Über 40 Prozent der deutschen Haushalte haben ein Nettoeinkommen von 2.600 Euro oder weniger im Monat. Und nur ein Drittel derjenigen, die zwischen 1.700 und 2.600 Euro netto im Monat verdienen, besitzt laut offiziellen Statistiken einen Neuwagen. Geringverdiener bedienen sich vielmehr meist auf dem Gebrauchtwagenmarkt, der jedoch noch kaum elektrische Optionen bereithält. Hier könnte eine Neugestaltung der Kaufanreize für BEV helfen, Belastungen für einkommensschwächere Gruppen zu verringern und den Zugang zur Elektromobilität zu erleichtern. Deshalb haben die Studienautoren ein einkommensabhängiges Förderkonzept für den Kauf von BEV entwickelt. Der Vorschlag sieht eine Einkommensobergrenze von 5.000 Euro netto für die Förderung vor und verdoppelt dafür den aktuellen Förderbetrag von 7.200 Euro auf 14.400 Euro. Von einer solchen Änderung des Anreizprogramms würden somit Haushalte mit niedrigerem Einkommen am meisten profitieren.

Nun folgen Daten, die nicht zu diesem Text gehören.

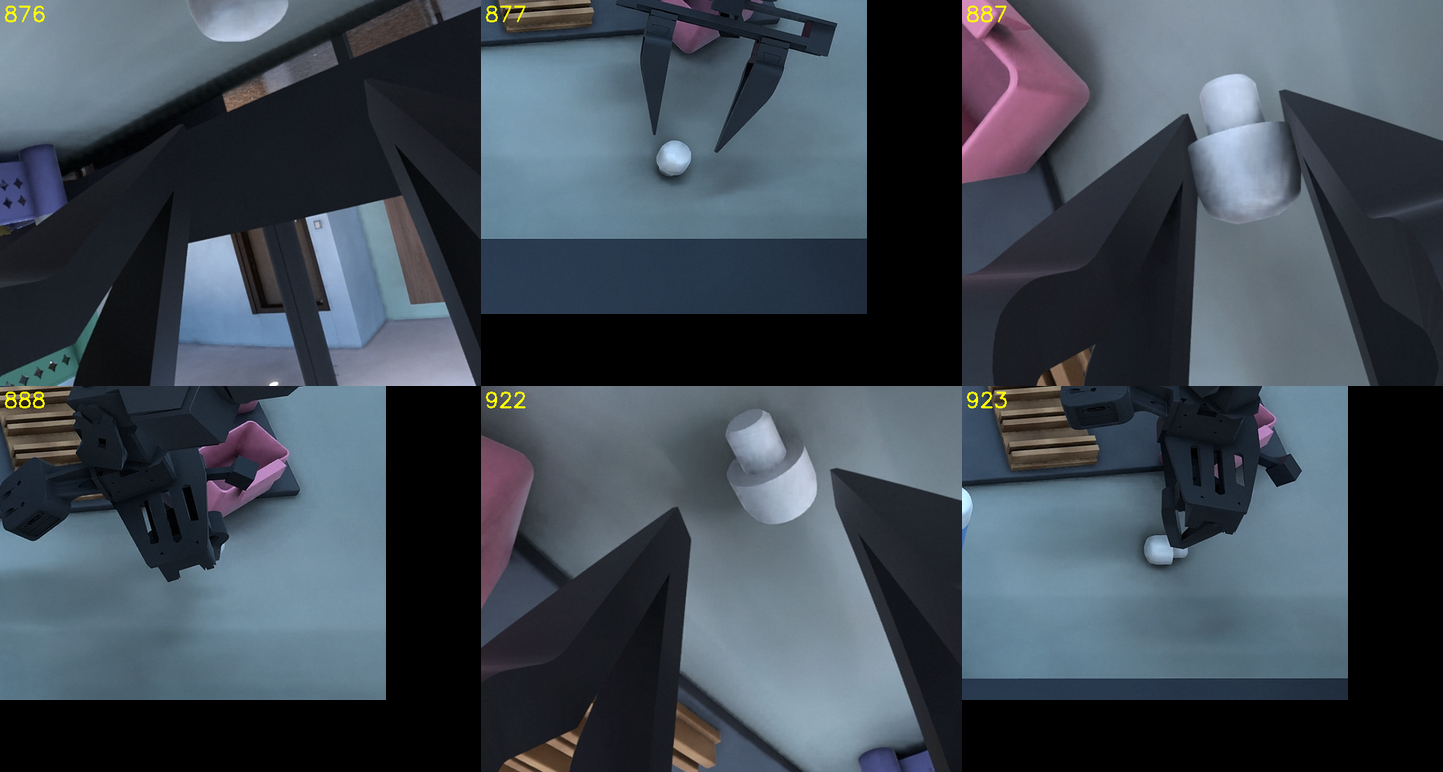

„Kleine batteriebetriebene Elektroautos können ihren Marktanteil in Deutschland steigern, wenn gut konzipierte politische Instrumente zur Förderung der sozialen Teilhabe vorhanden sind. Ein sozial angelegtes Förderprogramm für neue BEV ermöglicht es, diesen Prozess zu beschleunigen. Es kann dabei helfen, die Vorteile der Elektromobilität auf eine breitere Bevölkerungsschicht auszuweiten und die Emissionen potenziell schneller zu reduzieren“, sagt Morrison.
In der ersten Jahreshälfte 2023 lag der Anteil der batterieelektrischen Fahrzeuge an den Neuzulassungen in Deutschland bei 14 Prozent. Bei einer durchschnittlichen Lebensdauer von 13 Jahren wird jedes neu zugelassene Benzin- oder Dieselfahrzeug noch lang zu den Emissionen des Bestands beitragen.